Crítica de Pablo O. Scholz - Clarín

En el terror, no todo está dicho

Basándose en la mitología irlandesa, el filme es algo distinto al clásico relato de terror en torno a un bosque.

Corin Hardy es un artista visual, y su trabajo detrás de cámaras como director novel en Los hijos del Diablo (The Hallow, en el original) apunta a un camino transitado y a veces farragoso.

Es el del neófito, el que llega a un lugar que desconoce y debe resolver allí situaciones complejas en un medio en el que no está habituado. Porque por más que Adam sea un técnico forestal y ese ámbito nuevo sea un bosque, las cosas que suceden allí no son para cualquiera.

Y menos para un joven matrimonio con una hijita bebé. Y un perro.

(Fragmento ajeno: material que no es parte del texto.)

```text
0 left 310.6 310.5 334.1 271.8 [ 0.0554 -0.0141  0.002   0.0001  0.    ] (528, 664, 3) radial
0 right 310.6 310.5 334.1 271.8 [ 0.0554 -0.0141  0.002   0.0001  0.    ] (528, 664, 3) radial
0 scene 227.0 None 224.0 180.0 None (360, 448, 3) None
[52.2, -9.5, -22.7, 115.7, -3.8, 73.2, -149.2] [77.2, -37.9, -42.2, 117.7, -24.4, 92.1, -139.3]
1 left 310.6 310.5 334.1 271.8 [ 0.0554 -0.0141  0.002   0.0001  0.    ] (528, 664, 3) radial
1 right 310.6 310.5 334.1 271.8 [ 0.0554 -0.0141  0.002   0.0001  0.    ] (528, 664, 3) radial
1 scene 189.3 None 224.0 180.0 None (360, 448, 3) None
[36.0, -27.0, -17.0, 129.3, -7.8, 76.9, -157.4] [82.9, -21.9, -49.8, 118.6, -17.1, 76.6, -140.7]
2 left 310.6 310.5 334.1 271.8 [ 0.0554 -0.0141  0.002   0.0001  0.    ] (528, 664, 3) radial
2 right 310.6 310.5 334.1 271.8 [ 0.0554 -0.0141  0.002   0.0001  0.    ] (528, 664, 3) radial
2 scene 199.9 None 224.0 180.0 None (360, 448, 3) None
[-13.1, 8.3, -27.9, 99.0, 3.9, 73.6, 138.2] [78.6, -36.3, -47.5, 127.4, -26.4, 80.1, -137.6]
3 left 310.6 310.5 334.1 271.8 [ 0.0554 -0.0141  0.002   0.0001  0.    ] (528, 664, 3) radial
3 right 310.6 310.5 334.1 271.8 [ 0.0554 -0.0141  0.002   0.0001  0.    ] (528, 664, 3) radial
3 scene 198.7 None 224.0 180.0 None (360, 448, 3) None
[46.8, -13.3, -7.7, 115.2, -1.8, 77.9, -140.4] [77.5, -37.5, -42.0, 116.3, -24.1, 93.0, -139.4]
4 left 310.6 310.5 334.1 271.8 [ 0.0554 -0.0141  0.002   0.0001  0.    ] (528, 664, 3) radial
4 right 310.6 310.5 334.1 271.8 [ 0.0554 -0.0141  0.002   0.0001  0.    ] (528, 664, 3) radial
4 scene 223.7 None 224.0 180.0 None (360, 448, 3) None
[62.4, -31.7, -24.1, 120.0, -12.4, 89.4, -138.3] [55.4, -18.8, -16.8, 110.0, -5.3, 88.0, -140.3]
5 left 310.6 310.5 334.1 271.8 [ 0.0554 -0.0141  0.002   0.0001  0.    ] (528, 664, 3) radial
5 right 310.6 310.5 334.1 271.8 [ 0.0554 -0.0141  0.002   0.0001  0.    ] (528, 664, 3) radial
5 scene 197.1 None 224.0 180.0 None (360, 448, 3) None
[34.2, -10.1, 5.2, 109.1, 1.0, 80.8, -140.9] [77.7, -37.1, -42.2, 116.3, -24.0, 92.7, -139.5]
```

En una de sus primeras salidas por el bosque, encuentra muerto un ciervo. Una sustancia tan oscura como extraña sale de él. ¿Qué hace Adam? La analiza en su casa en el medio del bosque, adonde se mudó con su familia. Lo que observa no lo tranquiliza, y menos las advertencias de un vecino malhumorado y supersticioso.

La aparición de espíritus malignos deja de ser una leyenda para empezar a tomar entidad, y Hardy se encarga de ir acrecentando la tensión, hasta hacerla casi insoportable.

Como suele suceder con el género, cuando no es una mera sumatoria de golpes de efecto, sangre, vísceras y varios etcéteras, el suspenso es el mejor amigo de la trama, y Cordy supo imprimírselo al relato.

Claro que llega un momento en el que la mitología irlandesa, las apariciones, la mala onda de los vecinos y el trastorno psíquico que, es evidente, comienza a aparecer en Adam, se aúna y abruma. Igual, es un exponente -algo- distinto al habitual filme de terror en torno a una casita perdida en el bosque.